Я увидел ее за большим валуном. Она лежала на левом боку, вытянув длинную шею к ручью, и ее черная мордочка почти касалась воды. Миро оказался прав…
Услышав приближающиеся шаги, косуля запрядала ушами и попыталась подняться, но снова повалилась на землю. И тут я увидел, что ее правый бок весь залит кровью.
Полегоньку, осторожно я подступил к ней. Беспомощное животное испуганно вздрагивало и тихо постанывало — так скулит продрогший щенок. Я приподнял ей голову — из черных печальных глаз косули катились слезы…
Я стал нежно гладить ей шею, мордочку, мысленно утешая: «Не бойся, маленькая, не дрожи. Авось, рана твоя не опасна. Вот увидишь, все будет хорошо. Ну, не плачь, не бейся. Ишь мордочка у тебя совсем холодная!..»

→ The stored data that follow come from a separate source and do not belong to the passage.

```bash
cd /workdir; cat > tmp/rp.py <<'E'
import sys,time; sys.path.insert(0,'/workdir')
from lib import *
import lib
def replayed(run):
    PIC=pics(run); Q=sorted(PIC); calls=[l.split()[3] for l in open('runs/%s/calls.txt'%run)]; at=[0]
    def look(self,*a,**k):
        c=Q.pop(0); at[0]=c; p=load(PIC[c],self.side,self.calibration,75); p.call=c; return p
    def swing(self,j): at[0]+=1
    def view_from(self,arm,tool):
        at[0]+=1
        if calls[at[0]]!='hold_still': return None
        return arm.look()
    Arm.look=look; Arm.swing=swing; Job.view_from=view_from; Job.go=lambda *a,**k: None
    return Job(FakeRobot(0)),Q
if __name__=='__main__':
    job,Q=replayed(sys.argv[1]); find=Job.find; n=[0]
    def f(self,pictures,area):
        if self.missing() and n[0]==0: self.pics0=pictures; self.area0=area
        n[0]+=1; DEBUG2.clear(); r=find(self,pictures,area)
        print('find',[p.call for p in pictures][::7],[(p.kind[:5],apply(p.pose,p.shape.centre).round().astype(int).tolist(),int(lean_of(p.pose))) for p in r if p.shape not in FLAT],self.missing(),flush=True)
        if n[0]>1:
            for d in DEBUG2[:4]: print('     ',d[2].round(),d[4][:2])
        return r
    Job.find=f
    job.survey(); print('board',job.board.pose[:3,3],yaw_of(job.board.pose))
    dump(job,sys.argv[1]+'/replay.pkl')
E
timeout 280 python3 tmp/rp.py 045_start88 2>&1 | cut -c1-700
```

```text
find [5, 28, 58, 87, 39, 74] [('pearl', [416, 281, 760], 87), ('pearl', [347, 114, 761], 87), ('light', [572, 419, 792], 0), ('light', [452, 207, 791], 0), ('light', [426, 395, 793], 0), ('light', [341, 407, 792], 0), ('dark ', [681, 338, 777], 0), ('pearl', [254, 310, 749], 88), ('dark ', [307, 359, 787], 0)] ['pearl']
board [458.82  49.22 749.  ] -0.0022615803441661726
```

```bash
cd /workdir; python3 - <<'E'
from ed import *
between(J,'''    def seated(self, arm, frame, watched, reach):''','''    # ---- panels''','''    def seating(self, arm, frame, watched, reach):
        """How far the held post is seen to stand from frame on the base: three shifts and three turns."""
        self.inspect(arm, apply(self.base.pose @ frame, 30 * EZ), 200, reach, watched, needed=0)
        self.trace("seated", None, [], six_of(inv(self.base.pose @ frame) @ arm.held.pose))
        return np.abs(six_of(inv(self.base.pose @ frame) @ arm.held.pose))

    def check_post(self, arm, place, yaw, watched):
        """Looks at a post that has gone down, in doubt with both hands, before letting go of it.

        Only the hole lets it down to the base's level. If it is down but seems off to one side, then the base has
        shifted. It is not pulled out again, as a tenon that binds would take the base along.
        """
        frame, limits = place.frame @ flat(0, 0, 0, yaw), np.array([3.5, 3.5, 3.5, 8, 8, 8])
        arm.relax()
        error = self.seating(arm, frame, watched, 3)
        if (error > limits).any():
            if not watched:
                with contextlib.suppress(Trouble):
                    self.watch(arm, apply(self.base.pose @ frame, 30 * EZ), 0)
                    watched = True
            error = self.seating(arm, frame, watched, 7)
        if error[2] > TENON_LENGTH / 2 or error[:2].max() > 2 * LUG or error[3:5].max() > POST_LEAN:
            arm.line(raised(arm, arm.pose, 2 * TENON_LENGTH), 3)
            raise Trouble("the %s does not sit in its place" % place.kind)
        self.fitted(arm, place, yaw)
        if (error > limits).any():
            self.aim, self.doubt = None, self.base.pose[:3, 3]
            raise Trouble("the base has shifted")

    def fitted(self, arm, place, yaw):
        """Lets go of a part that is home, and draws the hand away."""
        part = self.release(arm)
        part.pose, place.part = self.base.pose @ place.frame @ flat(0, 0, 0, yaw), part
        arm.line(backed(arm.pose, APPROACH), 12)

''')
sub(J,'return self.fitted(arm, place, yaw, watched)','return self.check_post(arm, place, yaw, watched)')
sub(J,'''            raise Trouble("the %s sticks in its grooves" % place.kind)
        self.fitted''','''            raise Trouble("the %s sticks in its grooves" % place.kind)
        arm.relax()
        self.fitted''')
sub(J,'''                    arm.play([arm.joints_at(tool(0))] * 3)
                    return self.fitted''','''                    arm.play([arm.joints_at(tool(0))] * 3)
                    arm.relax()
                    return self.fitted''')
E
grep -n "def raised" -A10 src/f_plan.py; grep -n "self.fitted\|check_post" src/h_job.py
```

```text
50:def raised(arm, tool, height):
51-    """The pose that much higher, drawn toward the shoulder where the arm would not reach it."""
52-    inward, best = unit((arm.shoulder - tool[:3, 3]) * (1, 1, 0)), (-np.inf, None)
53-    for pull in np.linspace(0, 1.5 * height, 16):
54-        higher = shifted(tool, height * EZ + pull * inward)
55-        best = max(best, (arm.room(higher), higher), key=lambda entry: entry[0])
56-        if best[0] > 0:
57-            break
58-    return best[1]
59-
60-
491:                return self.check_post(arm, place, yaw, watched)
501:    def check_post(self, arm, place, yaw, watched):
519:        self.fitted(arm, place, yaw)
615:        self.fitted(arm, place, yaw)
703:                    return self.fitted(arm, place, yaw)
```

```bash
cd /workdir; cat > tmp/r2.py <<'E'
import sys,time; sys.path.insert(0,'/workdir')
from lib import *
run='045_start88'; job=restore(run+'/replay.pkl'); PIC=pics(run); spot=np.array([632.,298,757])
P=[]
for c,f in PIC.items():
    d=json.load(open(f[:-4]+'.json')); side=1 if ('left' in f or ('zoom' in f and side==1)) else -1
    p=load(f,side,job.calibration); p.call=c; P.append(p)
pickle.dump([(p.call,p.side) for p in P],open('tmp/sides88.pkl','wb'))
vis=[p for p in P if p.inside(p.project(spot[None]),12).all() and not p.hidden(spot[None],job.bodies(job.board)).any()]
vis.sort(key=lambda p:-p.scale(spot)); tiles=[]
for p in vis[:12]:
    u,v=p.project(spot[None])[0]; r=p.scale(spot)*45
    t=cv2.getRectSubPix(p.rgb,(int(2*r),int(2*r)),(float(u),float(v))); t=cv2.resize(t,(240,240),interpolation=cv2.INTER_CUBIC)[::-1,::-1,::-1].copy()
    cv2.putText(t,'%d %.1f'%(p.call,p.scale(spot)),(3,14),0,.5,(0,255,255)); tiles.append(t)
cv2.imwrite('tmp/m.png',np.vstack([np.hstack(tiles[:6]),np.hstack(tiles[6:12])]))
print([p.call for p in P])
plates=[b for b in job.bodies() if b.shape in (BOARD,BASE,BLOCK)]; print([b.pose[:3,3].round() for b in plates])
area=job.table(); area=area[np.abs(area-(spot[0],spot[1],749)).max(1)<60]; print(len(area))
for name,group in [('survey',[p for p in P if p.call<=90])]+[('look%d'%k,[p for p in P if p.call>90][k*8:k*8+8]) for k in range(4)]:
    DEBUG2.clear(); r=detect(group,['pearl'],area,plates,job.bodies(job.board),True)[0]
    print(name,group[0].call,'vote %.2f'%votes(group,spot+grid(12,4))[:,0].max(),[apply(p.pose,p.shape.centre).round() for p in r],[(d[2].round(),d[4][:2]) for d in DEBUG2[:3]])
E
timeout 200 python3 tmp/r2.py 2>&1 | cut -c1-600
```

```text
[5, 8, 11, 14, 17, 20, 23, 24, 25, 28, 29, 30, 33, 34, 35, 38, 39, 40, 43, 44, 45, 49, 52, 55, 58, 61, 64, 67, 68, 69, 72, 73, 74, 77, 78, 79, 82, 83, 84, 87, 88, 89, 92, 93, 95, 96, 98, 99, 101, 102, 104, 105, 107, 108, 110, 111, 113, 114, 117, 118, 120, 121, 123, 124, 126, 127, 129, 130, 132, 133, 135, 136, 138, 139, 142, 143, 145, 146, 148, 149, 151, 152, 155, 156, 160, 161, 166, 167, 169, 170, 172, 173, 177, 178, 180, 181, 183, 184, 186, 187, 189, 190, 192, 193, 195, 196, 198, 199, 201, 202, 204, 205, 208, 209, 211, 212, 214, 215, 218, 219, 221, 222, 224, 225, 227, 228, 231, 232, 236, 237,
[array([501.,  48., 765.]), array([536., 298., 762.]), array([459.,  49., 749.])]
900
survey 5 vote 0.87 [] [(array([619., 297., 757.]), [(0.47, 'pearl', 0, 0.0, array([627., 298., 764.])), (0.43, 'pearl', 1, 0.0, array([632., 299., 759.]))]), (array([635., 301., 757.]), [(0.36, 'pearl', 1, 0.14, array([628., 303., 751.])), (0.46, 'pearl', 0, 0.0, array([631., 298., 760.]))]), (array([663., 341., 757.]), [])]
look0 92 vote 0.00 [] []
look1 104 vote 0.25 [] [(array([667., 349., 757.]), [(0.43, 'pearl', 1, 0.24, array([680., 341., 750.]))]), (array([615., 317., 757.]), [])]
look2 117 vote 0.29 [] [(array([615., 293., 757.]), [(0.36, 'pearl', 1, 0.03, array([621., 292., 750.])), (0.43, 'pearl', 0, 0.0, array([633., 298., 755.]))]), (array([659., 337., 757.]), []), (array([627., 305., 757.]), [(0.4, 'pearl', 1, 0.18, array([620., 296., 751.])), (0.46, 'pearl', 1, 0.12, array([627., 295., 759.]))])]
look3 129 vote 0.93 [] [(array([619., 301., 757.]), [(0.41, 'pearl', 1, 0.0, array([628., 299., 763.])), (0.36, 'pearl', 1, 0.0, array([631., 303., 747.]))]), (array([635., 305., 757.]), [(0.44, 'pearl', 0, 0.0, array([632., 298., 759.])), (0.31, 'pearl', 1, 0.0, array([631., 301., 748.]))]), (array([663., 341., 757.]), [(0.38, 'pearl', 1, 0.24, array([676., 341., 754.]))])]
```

Кровь из раны все еще сочилась. Я отодрал от камня пучок мха, вытер, как мог, кровь, прочистил рану от налипшей земли. «Что, больно? Очень больно? Ничего, вот поправишься, будешь играть день-деньской с моими ребятами! А их у меня знаешь сколько? Больше полсотни озорных мальчишек и девчонок!..»
Раненая косуля все так же покорно и печально смотрела на меня, и слезы лились у нее из глаз — капали одна за другой, как у человека.
Запыхавшийся, разгоряченный Миро налетел на нас, как вихрь.
— Ага, вот она где! Чудесно! Не ушла!
И вынув из ножен охотничий нож, он собрался дорезать раненое животное.
— Постой! — крикнул я и отвел его руку. — Неужели совесть позволяет тебе поднять руку на это беззащитное, кроткое создание! Посмотри, у нее слезы на глазах!
— Ага, по-твоему, надо дать ей подохнуть, а потом выбросить собакам! — вскипел Миро.
— Ничего подобного! Конец охоте! Знать не хочу ваших облав, не нужны мне ни лисицы, ни кабаны! Я ее покупаю. Загонщики помогут отнести ее в деревню. Позову фельдшера, буду лечить. Выживет — хорошо, если же нет…
Эх, чего мне стоило переубедить жестокосердного Миро!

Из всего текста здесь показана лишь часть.